Stripped of his immortality by his angry children, the mighty king of Olympus was cast down and reborn as a human boy on Earth. Gaining both his powers and some of his divine memories as he reached maturity, now Dis Pater, Zeus Alastor, has become a student at your local Hero High. He's strong, handsome, incredibly fast, a powerful shapeshifter, and he can hit his enemies with lightning bolts directly from the sky. He's the perfect guy to fill your Arrogant Jock/Prom King archtype: a powerful pretty boy who's dating the local Queen Bee and who gets away with way too much thanks to his good relationship with his teachers. He's quite an antagonist for that plucky team of misfits that so many Hero High teams turn out to be, and a possible rival or even enemy once they've all graduated, assuming he gets even more of his divine abilities as he ages. He'd also be a perfectly fine heroic archetype: there's nothing to say that a hero can't be a handsome, popular guy, for all that it doesn't fit the archetypes of American high school fiction that well. (Don't forget that there's a very good case to be made that Harry Potter, for example, is far more jock than nerd)

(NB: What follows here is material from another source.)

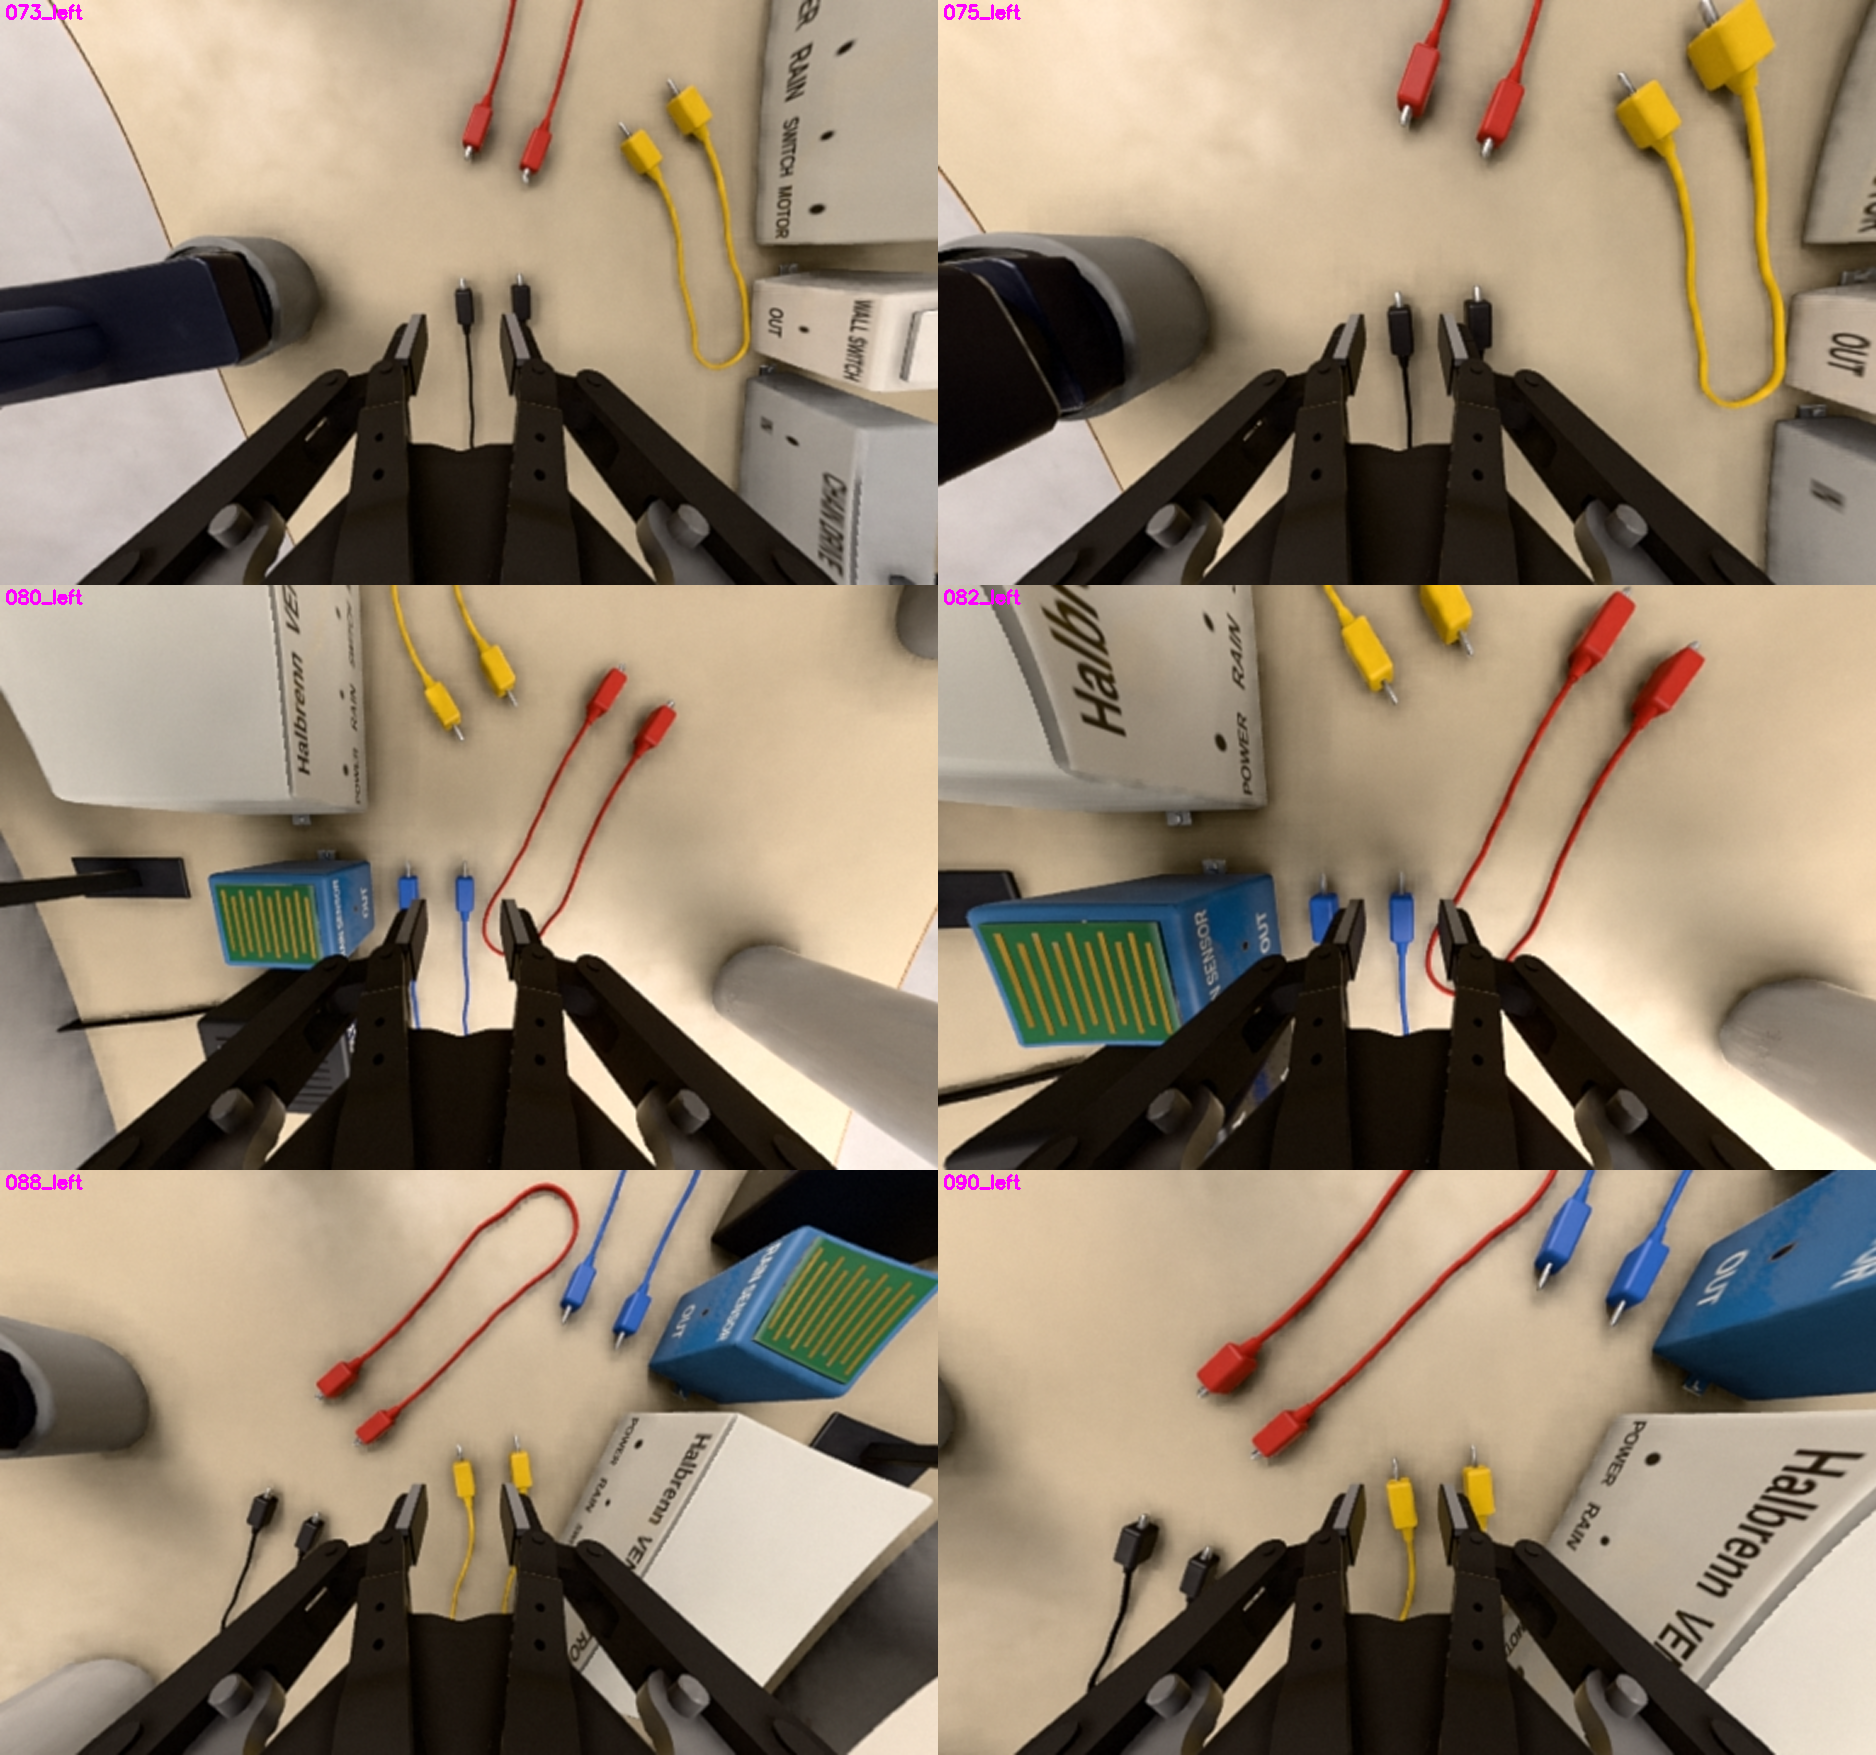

In addition to his high Charisma and powerful Morph, he's also attractive: Kid Zeus, a superhero, will be scoring with the ladies because they think he's really hot. (And really, some variant of Zeus should at least be lady-crazy). He's a really good sneak and faceman for your team, the perfect infiltrator, especially since he can throw down with flying and super-punches even while shapeshifted or dropping lightning bolts. (Though he's much _better_ at said infiltration when he's not using his big divine array for anything else) He also makes a good build for a teen celebrity hero, which I think works even if you keep his divine heritage. People love pretty boys, and if he is a jerk (and thus, an antagonist rather than protagonist) he's liable to have a fan-base among all the wrong people. If you want a whole team of spoiled arrogant super-kids who are rivals with your Hero High team, Kid Zeus here makes an excellent field commander for them.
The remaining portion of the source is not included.